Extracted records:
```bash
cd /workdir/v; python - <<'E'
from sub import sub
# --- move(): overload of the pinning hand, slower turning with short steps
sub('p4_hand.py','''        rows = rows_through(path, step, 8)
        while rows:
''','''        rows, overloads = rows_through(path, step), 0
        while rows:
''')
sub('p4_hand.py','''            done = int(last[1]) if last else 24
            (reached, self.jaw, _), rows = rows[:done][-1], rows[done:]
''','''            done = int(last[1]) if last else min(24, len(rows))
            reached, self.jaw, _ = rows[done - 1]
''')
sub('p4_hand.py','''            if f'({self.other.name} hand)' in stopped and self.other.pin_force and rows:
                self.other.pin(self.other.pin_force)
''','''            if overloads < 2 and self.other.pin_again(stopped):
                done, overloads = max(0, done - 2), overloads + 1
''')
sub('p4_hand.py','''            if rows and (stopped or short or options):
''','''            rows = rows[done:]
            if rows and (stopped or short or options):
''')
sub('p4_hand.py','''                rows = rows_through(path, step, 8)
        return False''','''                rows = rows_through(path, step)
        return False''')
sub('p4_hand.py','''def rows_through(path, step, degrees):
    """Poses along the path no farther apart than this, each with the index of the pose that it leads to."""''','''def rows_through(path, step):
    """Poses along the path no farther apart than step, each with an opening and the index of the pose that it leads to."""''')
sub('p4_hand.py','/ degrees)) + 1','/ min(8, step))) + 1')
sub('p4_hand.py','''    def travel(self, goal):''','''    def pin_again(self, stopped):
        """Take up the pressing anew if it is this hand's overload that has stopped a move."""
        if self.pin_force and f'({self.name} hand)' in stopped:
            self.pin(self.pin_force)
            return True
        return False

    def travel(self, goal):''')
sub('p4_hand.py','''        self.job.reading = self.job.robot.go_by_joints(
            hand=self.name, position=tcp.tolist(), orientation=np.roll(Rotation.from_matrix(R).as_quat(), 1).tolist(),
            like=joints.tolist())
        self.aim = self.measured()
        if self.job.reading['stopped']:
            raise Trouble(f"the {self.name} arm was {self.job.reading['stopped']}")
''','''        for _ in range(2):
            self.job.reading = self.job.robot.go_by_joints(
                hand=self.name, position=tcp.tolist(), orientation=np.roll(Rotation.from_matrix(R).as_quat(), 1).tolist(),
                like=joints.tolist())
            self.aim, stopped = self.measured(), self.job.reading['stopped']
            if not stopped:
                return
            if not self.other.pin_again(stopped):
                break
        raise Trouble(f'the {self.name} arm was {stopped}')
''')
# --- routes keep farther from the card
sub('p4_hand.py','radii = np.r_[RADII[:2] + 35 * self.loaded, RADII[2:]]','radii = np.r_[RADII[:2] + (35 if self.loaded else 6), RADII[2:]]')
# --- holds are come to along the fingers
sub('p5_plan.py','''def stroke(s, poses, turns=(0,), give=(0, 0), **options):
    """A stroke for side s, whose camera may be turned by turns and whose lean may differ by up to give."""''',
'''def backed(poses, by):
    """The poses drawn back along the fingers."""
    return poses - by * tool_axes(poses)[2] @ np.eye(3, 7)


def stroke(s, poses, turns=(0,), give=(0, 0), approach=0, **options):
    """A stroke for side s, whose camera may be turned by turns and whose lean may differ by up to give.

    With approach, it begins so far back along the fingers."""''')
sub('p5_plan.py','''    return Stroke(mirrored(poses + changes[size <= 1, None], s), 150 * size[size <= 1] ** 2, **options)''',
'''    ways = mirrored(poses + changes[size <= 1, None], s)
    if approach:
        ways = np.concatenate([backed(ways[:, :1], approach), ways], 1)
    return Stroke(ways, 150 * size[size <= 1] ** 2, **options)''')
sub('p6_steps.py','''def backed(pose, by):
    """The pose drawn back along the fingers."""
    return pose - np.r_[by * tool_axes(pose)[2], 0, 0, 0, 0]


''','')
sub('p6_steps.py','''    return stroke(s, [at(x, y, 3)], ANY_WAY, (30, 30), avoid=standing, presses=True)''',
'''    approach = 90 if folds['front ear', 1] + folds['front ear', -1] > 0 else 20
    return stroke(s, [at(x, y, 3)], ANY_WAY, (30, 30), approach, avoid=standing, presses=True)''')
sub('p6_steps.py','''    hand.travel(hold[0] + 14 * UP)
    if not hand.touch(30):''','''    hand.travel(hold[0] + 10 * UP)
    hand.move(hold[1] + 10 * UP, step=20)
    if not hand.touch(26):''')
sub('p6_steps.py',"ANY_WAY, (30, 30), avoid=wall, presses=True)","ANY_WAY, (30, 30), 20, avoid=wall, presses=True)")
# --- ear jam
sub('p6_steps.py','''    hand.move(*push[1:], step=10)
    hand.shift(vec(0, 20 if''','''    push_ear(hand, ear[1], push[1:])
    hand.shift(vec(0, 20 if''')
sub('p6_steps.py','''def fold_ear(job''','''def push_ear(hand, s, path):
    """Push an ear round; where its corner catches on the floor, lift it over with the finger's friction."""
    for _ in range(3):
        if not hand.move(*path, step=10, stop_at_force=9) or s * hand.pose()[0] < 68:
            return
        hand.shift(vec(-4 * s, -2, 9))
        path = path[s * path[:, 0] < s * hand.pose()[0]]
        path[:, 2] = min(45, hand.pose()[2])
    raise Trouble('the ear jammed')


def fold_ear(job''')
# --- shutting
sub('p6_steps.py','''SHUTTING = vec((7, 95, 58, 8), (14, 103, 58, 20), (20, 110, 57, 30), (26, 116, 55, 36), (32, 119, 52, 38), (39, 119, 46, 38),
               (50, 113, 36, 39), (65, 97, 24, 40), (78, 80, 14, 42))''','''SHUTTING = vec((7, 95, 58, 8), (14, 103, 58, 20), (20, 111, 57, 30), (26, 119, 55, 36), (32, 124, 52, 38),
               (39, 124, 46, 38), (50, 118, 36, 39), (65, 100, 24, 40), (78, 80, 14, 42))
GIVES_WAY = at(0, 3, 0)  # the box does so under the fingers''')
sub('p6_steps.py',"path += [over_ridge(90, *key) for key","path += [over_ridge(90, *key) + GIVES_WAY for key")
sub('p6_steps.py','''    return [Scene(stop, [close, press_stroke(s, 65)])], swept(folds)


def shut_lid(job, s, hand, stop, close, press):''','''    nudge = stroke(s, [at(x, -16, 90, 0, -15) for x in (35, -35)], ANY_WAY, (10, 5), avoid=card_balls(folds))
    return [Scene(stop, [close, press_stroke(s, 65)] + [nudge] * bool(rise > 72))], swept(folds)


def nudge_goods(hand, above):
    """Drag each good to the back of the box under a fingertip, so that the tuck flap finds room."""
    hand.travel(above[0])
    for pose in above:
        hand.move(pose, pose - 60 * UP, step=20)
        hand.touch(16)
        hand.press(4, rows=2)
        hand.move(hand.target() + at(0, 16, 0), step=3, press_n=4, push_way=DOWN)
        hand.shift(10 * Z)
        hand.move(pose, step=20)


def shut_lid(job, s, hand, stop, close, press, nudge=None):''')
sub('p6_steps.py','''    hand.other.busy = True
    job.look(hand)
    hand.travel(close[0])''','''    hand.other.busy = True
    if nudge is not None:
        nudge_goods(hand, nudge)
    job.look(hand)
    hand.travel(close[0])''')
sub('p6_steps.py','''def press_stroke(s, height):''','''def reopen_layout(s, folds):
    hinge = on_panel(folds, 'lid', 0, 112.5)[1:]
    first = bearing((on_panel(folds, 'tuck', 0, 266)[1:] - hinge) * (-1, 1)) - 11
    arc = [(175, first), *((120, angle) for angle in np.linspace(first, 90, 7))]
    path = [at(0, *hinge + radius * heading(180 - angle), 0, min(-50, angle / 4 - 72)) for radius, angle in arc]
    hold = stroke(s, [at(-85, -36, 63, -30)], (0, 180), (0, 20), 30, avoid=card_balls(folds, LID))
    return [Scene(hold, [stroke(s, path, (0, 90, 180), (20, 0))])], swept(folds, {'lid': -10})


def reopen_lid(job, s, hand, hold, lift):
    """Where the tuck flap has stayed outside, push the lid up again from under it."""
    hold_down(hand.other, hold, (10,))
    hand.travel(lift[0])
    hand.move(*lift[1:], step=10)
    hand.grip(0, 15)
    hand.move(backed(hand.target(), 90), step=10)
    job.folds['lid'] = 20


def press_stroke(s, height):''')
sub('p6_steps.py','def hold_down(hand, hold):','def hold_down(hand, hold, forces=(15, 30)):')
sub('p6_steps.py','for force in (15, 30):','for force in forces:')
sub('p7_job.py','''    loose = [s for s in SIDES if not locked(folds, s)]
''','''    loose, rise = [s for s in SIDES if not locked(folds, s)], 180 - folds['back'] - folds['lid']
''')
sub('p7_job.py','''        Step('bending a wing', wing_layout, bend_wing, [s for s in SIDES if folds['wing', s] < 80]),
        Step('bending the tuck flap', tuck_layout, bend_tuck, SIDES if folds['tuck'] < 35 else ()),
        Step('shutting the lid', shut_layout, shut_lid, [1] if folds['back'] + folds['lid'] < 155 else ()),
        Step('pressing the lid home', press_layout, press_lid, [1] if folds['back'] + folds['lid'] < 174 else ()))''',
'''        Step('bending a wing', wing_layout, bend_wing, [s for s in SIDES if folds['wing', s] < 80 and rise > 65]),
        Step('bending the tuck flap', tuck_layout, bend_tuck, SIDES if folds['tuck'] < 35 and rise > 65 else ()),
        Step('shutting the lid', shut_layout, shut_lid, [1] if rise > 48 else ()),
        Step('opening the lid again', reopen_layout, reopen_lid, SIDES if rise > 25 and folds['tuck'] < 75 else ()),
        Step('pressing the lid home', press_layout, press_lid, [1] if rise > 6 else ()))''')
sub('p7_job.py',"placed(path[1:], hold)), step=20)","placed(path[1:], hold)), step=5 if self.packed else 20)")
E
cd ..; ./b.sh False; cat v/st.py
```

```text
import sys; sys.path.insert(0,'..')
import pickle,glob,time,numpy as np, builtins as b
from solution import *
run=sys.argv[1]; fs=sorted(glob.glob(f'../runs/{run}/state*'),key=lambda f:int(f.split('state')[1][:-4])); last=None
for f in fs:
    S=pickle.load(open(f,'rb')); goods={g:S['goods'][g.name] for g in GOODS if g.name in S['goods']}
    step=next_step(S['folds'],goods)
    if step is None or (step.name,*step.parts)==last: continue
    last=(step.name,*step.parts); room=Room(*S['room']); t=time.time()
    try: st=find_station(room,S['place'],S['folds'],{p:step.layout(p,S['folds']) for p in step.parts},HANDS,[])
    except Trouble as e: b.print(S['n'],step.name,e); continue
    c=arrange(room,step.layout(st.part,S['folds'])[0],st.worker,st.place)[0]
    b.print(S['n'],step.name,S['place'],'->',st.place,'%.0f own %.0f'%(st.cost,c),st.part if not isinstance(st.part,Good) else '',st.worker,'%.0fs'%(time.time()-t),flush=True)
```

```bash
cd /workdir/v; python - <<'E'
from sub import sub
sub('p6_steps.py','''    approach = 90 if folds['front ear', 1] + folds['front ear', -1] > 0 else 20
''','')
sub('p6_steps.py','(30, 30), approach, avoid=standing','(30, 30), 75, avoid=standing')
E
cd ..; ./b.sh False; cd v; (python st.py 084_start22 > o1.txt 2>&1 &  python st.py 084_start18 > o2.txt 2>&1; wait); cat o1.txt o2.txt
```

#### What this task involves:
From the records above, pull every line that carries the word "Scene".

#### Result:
sub('p6_steps.py','''    return [Scene(stop, [close, press_stroke(s, 65)])], swept(folds)
    return [Scene(stop, [close, press_stroke(s, 65)] + [nudge] * bool(rise > 72))], swept(folds)
    return [Scene(hold, [stroke(s, path, (0, 90, 180), (20, 0))])], swept(folds, {'lid': -10})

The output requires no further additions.